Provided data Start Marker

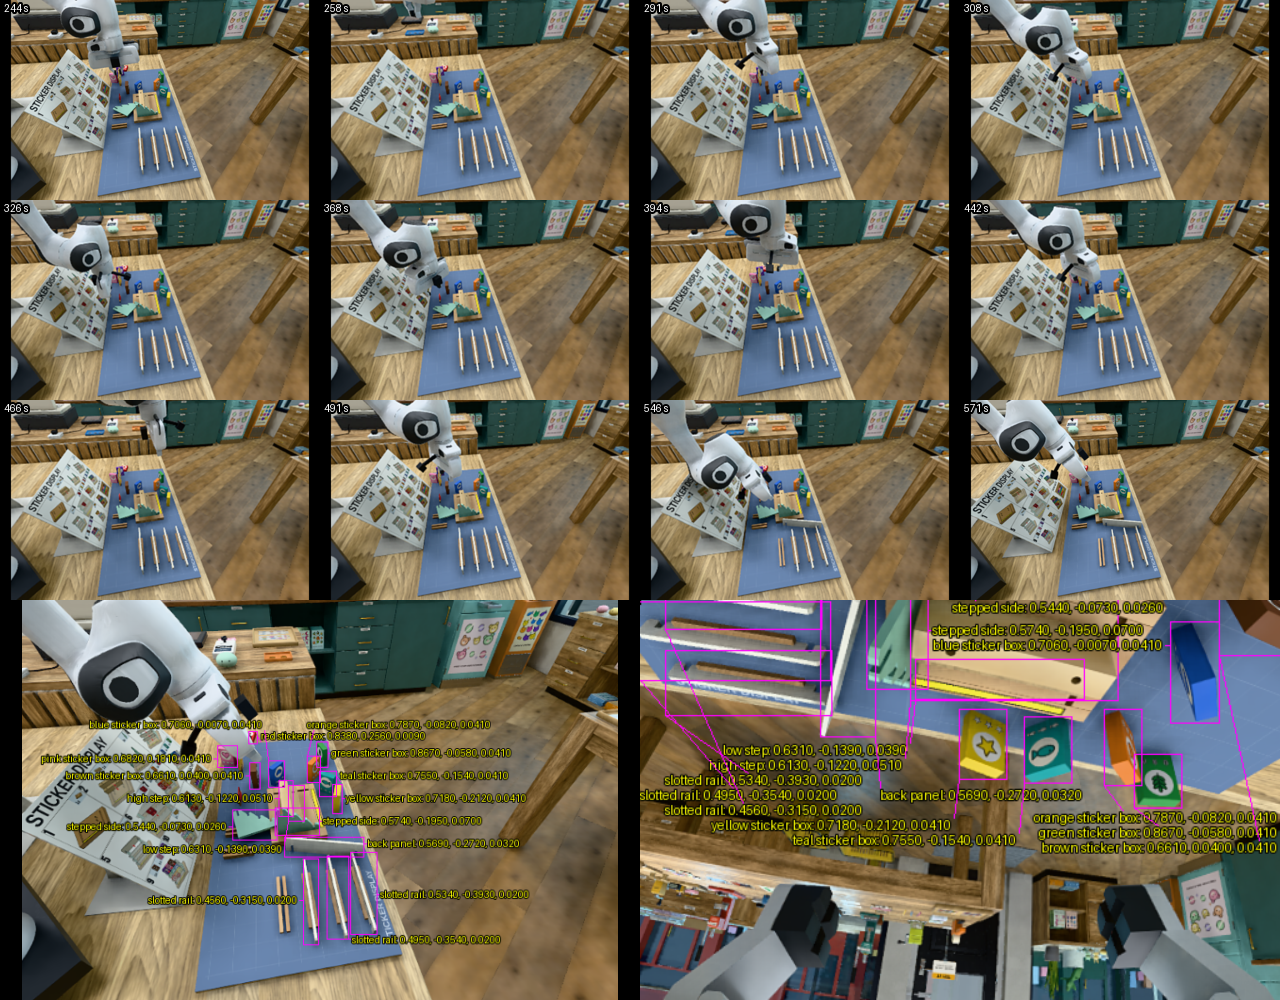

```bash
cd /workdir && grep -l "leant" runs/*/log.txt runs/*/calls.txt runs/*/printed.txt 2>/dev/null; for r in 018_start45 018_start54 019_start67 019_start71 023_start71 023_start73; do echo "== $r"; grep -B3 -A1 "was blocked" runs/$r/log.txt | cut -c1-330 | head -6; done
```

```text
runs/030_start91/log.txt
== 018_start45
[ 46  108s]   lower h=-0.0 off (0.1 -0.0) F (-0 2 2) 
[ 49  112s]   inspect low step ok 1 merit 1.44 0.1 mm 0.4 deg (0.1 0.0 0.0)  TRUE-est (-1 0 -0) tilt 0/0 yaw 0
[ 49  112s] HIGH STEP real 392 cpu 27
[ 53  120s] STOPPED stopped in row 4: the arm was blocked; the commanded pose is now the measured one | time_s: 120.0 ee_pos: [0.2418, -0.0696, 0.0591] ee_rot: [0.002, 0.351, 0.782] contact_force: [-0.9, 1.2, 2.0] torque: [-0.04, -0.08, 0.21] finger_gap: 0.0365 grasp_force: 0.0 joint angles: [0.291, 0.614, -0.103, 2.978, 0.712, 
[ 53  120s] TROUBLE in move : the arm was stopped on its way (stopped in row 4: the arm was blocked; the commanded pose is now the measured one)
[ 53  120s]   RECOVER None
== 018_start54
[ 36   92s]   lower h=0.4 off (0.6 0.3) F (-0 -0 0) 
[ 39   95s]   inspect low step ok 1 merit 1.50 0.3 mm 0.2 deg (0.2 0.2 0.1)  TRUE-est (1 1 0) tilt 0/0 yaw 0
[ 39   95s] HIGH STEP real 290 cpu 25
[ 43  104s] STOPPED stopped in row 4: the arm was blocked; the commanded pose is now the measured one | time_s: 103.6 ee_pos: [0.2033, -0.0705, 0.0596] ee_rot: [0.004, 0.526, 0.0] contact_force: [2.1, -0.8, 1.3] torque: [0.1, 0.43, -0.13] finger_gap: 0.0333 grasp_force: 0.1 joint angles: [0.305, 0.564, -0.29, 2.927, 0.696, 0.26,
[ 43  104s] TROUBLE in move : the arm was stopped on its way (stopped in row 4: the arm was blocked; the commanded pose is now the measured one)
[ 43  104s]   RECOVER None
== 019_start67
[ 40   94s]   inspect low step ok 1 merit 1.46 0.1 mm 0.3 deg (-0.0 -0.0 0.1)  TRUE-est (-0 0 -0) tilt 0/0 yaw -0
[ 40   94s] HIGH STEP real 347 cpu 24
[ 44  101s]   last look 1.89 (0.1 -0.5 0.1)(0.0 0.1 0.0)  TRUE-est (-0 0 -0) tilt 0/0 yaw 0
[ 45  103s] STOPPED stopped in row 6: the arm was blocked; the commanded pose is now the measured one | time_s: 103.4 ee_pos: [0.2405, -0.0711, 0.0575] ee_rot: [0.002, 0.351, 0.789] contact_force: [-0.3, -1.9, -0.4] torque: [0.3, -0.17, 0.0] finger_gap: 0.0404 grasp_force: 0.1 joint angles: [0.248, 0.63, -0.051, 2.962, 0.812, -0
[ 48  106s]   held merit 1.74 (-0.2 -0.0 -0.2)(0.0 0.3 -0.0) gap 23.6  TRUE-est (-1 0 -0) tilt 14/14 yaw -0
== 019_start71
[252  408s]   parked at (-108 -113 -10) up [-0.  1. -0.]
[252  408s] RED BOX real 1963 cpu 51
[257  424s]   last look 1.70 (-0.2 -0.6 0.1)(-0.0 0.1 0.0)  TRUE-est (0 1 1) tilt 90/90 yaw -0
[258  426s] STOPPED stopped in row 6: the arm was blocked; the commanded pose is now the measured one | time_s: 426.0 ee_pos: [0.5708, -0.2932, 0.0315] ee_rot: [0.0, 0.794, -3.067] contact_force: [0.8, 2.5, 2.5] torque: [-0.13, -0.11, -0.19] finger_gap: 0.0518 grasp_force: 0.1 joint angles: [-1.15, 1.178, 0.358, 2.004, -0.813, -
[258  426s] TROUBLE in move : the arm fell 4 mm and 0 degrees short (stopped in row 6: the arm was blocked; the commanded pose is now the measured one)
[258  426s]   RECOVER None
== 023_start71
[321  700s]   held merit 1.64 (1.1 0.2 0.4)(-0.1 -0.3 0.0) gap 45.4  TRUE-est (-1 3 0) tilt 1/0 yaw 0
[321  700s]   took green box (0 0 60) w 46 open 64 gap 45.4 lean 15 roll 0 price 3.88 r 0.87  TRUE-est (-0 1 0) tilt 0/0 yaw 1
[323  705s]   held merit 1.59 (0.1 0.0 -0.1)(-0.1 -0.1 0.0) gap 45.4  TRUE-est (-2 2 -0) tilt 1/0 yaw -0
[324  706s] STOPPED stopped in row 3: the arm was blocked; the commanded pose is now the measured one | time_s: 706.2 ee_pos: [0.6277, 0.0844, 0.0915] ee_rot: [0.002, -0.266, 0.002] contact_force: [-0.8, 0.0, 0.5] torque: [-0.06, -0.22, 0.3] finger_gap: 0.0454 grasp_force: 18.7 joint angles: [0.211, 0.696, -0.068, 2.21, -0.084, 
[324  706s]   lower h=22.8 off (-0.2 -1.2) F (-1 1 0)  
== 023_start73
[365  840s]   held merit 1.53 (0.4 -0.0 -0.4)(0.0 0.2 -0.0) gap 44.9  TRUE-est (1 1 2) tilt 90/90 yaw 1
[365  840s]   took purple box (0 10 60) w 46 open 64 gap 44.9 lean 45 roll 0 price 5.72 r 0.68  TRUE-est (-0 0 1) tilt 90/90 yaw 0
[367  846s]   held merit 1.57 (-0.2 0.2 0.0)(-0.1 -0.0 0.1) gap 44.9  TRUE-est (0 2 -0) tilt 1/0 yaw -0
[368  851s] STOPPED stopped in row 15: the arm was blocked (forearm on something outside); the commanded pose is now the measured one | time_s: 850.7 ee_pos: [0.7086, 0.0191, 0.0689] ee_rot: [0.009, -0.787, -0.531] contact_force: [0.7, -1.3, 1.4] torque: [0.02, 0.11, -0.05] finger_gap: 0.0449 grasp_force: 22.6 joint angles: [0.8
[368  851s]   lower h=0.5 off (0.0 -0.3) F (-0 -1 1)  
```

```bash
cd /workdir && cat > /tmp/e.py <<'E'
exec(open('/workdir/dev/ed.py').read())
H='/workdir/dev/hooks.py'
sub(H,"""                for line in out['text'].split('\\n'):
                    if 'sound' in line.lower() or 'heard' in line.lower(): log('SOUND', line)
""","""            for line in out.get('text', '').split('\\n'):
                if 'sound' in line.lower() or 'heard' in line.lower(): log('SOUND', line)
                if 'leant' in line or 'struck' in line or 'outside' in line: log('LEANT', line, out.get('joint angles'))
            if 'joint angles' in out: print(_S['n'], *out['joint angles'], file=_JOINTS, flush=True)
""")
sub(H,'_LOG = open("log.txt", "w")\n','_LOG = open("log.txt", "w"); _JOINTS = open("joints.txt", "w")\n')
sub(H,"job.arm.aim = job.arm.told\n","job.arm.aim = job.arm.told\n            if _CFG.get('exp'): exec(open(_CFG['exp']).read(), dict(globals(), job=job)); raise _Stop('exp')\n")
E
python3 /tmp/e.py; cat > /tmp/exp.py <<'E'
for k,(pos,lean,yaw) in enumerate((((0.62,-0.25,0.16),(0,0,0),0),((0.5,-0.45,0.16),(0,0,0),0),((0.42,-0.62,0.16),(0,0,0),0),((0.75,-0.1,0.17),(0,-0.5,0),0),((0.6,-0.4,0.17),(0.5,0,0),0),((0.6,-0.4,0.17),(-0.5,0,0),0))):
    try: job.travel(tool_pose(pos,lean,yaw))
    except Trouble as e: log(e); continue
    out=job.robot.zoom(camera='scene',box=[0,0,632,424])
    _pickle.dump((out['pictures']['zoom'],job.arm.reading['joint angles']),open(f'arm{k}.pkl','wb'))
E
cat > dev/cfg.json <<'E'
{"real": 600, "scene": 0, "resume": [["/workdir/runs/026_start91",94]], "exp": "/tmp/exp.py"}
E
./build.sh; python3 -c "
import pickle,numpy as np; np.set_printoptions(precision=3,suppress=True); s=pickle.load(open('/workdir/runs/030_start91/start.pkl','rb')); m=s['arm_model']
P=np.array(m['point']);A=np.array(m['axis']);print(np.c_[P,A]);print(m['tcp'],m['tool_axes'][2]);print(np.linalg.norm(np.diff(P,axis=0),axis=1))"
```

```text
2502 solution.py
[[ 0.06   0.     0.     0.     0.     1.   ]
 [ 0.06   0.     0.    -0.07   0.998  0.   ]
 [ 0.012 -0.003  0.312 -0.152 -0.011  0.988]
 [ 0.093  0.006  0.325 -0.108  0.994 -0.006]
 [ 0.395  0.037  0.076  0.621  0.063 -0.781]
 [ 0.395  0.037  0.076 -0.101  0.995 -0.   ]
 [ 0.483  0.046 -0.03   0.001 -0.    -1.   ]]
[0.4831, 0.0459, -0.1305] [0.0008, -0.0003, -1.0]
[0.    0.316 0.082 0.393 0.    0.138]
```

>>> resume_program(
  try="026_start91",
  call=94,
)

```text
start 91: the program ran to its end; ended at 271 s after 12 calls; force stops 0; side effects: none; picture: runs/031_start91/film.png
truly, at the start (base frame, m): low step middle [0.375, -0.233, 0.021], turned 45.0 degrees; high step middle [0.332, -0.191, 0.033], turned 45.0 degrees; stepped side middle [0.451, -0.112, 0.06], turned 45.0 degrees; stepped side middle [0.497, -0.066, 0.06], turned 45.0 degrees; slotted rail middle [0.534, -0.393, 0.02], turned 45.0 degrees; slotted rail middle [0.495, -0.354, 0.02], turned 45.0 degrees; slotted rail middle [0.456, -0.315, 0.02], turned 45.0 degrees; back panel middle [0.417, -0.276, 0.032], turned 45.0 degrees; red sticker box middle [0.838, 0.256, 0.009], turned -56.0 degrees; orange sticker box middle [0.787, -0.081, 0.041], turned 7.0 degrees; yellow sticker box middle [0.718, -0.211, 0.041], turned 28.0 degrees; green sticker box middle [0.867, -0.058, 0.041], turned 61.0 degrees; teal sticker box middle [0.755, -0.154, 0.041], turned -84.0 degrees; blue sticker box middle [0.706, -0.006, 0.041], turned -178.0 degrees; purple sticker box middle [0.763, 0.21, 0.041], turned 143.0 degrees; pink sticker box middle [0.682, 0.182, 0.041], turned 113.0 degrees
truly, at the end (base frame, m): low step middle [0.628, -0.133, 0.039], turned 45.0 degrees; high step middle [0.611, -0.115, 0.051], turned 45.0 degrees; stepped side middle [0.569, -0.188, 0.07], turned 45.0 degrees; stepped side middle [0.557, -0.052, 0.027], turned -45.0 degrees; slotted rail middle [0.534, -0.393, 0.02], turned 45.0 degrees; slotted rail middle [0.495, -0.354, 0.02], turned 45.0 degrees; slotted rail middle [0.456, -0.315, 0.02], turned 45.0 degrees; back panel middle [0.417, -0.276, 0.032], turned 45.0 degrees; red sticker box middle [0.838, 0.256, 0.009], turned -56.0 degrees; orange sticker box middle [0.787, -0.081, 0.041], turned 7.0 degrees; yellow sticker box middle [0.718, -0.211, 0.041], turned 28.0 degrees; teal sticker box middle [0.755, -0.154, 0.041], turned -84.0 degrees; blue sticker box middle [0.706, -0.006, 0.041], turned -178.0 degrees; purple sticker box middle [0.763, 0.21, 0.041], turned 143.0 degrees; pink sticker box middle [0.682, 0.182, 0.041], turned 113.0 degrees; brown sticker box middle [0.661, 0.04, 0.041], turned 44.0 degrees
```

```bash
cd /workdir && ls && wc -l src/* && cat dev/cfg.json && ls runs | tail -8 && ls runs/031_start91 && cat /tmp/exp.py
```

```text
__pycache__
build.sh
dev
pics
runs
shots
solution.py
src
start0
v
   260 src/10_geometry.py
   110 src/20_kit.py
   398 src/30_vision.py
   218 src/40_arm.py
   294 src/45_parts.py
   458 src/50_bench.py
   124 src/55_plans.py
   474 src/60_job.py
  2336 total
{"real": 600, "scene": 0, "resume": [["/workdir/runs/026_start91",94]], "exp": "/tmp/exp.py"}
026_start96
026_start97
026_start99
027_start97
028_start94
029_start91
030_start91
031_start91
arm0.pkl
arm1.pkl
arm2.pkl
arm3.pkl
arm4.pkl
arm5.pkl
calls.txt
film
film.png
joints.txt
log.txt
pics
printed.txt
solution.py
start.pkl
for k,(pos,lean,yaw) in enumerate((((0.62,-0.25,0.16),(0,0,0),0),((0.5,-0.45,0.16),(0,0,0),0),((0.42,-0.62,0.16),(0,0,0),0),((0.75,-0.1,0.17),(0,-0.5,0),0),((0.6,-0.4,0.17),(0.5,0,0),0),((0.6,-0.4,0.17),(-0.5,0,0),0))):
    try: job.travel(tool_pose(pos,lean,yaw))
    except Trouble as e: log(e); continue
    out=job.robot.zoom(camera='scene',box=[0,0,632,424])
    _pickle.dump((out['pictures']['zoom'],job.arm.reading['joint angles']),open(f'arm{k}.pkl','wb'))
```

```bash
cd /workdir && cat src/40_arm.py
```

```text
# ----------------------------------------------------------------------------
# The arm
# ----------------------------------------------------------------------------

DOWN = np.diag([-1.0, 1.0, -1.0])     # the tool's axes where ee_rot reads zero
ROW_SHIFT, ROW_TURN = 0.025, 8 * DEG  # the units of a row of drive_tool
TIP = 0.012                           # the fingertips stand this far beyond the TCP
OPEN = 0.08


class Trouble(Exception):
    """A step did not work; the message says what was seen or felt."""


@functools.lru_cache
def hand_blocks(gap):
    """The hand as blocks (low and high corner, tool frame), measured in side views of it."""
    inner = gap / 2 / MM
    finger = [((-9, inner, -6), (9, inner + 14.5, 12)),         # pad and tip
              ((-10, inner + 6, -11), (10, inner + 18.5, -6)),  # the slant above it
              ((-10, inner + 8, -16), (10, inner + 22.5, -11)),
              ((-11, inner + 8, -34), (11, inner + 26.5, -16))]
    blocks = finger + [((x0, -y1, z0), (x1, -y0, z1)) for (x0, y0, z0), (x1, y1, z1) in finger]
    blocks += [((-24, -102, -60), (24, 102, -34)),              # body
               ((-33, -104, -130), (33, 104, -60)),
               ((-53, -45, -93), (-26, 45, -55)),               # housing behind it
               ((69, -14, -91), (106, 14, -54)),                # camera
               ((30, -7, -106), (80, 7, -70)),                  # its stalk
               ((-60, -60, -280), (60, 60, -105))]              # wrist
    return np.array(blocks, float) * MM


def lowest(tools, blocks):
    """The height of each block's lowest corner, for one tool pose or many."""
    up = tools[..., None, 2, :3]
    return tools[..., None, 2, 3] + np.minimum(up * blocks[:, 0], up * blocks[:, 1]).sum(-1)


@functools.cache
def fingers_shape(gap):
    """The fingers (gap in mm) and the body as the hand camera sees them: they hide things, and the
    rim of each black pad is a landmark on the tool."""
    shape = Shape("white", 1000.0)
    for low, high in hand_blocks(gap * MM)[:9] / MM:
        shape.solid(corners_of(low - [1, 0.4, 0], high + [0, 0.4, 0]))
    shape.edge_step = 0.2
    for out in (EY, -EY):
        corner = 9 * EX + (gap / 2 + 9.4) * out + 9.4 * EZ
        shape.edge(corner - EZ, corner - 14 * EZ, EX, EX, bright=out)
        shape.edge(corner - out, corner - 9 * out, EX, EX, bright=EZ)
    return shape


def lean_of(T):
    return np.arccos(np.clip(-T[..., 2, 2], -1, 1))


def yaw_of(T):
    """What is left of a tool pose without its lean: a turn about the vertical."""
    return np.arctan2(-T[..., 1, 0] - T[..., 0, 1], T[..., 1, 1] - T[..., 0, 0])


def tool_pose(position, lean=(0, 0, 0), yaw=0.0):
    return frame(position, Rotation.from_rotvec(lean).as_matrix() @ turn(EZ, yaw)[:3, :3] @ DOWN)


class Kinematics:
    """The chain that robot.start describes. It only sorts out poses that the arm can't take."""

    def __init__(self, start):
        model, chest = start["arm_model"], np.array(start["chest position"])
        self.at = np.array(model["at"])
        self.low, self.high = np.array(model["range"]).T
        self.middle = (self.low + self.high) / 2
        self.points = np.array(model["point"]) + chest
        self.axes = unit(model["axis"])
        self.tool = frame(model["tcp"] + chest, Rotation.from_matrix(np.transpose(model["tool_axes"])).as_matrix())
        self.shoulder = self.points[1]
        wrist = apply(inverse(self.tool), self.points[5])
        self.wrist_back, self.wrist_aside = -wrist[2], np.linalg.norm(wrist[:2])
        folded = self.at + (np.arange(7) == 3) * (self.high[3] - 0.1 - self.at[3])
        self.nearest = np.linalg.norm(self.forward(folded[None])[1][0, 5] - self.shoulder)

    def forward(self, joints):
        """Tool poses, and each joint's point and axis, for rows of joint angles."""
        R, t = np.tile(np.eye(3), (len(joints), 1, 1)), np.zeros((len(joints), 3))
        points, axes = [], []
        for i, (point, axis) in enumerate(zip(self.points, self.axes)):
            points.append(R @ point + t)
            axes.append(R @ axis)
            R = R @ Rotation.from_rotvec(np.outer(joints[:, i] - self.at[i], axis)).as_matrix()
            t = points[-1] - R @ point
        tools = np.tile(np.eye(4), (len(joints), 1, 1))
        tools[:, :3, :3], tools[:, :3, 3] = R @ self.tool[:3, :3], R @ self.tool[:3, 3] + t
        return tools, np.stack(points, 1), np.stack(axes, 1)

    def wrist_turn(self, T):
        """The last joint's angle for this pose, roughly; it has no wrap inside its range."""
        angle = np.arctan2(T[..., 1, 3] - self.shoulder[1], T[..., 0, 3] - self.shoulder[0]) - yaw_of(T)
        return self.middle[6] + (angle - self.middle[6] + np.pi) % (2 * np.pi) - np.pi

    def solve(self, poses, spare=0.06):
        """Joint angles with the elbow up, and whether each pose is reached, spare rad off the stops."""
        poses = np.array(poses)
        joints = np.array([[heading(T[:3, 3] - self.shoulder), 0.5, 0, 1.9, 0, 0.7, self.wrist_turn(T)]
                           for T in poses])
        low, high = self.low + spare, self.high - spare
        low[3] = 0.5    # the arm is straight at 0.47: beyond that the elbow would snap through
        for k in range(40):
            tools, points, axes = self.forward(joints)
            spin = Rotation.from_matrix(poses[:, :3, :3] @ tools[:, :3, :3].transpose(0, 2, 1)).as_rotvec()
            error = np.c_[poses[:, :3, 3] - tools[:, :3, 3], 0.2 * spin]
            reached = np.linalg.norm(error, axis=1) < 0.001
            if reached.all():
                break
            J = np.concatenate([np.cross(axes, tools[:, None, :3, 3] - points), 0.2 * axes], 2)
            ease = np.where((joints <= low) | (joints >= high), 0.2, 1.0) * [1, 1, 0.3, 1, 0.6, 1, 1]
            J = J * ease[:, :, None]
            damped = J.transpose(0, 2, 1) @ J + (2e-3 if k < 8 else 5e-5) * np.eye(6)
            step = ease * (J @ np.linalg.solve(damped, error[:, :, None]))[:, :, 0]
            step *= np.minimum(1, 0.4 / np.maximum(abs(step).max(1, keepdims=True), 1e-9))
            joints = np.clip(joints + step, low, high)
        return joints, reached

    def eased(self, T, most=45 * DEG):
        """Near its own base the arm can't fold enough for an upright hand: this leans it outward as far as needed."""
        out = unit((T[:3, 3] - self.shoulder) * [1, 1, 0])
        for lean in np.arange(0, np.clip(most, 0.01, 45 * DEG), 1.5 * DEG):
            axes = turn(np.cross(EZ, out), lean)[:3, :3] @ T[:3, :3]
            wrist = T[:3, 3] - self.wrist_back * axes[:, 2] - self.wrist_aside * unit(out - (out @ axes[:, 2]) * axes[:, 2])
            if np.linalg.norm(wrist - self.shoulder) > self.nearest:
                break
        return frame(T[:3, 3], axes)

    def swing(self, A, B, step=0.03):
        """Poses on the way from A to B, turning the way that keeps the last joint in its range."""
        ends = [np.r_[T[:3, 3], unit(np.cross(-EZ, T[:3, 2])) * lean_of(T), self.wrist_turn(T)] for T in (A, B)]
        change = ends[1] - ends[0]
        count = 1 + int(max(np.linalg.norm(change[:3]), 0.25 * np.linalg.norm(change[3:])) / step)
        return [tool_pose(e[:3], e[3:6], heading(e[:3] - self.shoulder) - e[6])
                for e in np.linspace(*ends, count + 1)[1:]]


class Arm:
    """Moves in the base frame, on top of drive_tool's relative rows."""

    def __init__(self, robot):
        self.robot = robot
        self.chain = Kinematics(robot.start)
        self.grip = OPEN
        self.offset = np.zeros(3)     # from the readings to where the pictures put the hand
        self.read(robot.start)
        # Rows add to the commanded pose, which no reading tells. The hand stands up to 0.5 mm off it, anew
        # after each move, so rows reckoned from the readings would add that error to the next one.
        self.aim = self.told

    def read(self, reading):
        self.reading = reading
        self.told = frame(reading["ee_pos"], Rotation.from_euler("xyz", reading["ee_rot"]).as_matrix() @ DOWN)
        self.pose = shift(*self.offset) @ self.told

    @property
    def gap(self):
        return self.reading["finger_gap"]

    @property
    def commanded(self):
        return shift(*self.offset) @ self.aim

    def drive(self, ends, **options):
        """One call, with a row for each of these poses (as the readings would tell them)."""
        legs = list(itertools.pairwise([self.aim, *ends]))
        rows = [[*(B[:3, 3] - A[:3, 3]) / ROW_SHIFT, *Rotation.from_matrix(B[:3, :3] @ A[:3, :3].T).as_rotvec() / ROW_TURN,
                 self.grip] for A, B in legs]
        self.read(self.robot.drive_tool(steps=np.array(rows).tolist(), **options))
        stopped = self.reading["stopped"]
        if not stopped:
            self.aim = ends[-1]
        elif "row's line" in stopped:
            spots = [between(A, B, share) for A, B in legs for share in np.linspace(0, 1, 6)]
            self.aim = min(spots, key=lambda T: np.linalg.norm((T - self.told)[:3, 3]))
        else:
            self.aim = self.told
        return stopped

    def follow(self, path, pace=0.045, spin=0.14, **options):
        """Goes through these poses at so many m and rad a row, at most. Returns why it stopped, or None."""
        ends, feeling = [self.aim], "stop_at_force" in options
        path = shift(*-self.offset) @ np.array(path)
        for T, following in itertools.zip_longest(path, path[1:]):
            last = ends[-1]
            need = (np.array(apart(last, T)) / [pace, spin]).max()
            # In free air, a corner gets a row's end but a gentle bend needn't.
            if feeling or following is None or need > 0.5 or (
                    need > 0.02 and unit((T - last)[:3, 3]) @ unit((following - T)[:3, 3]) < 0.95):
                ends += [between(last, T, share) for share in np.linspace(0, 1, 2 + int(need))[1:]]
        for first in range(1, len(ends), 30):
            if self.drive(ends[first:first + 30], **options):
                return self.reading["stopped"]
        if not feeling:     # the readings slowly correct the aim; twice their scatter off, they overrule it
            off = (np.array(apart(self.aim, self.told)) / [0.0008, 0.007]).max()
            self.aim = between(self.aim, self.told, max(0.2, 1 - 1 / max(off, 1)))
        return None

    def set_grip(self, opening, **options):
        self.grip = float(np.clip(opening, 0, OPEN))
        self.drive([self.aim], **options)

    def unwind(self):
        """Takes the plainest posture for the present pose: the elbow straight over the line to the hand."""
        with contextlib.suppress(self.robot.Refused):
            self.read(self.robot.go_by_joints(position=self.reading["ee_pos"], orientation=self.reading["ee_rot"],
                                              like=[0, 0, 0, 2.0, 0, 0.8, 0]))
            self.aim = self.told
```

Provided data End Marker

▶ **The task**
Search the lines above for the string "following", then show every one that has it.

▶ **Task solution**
        for T, following in itertools.zip_longest(path, path[1:]):
            if feeling or following is None or need > 0.5 or (
                    need > 0.02 and unit((T - last)[:3, 3]) @ unit((following - T)[:3, 3]) < 0.95):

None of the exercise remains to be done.